He was lying facedown, and it looked as if he was struggling to breathe. I got my hands beneath him and turned him over, gripping his shoulders and helping to sit him upright. He was surprisingly light, and I noticed that he was actually wearing several layers of clothing, including the thick sweater, which made him appear much bigger than he actually was.

“Are you okay? You’re having trouble breathing.”

“I’m fine,” he said, gripping my forearm.

He sounded anything but fine. His voice was raspy and strained, his breathing labored and shallow. The contents of his sweater pockets had fallen out onto the path when he took his spill, and I used my free hand to gather up his things and put them back: notebook and reading glasses, a pen, a small bottle of pills, replacement hearing-aid batteries, several wrapped peppermints, and an old photo.

“Is this June?” I asked, looking at the photo.

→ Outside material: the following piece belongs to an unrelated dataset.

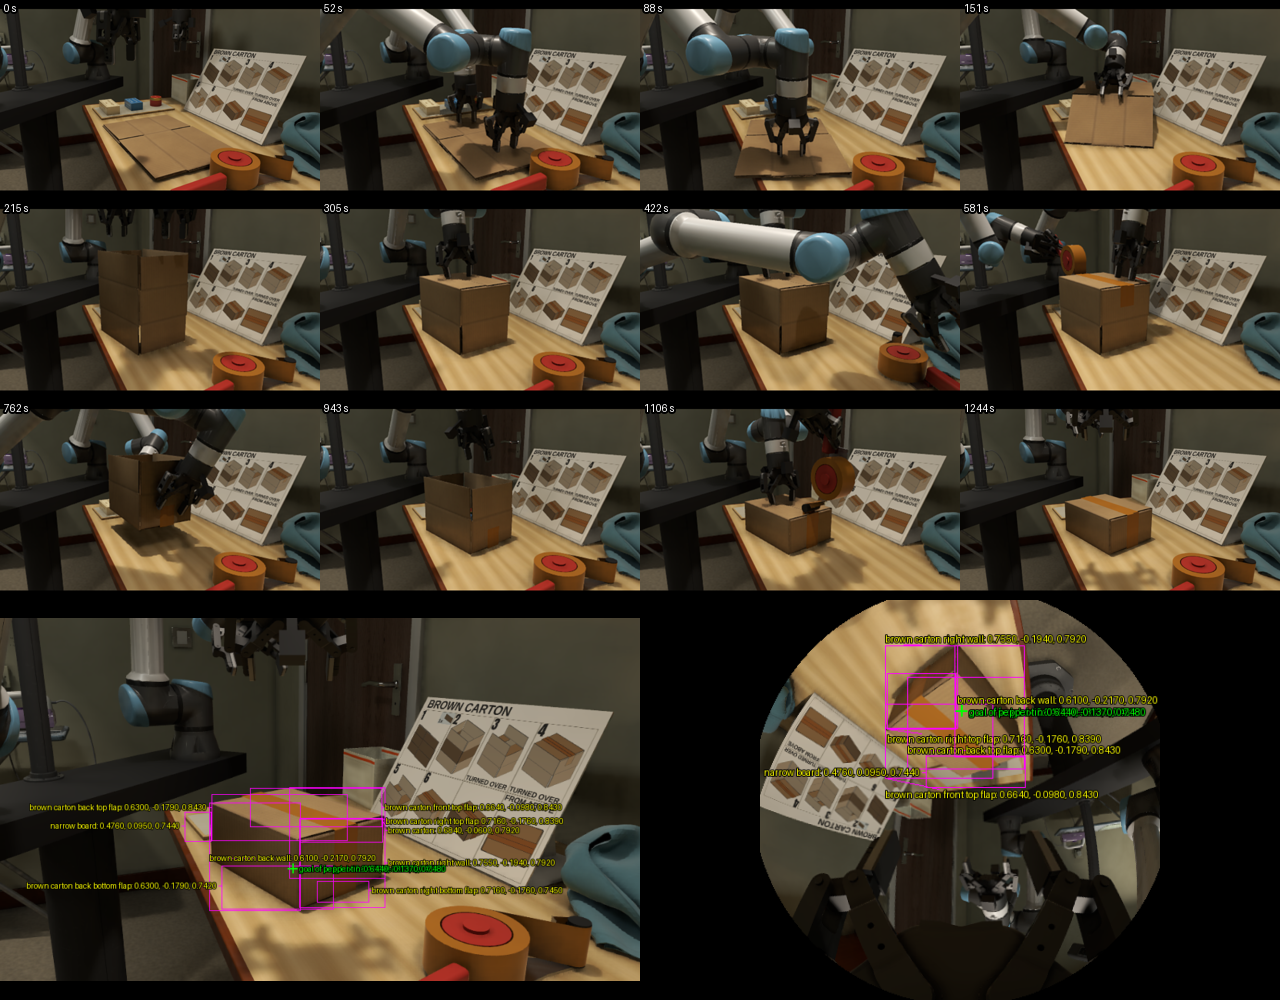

He reached out and pulled my hand closer so he could see the photo, even though there were no other photos in his pockets and I knew he didn’t need to identify it. I think he just wanted to see her, the old romantic, sitting right there on that dirt path, disheveled and muddied like some old rugby player refusing to quit the game. He took several deep, calming breaths and seemed to feel better after looking at her image.

“That’s my June,” he said. “Isn’t she beautiful?”

“She is striking. I see what you mean about her eyes. They’re smiling right off the photo. But why is she wearing a matador costume, and why is there blood on both your hands? I can’t see her killing bulls.”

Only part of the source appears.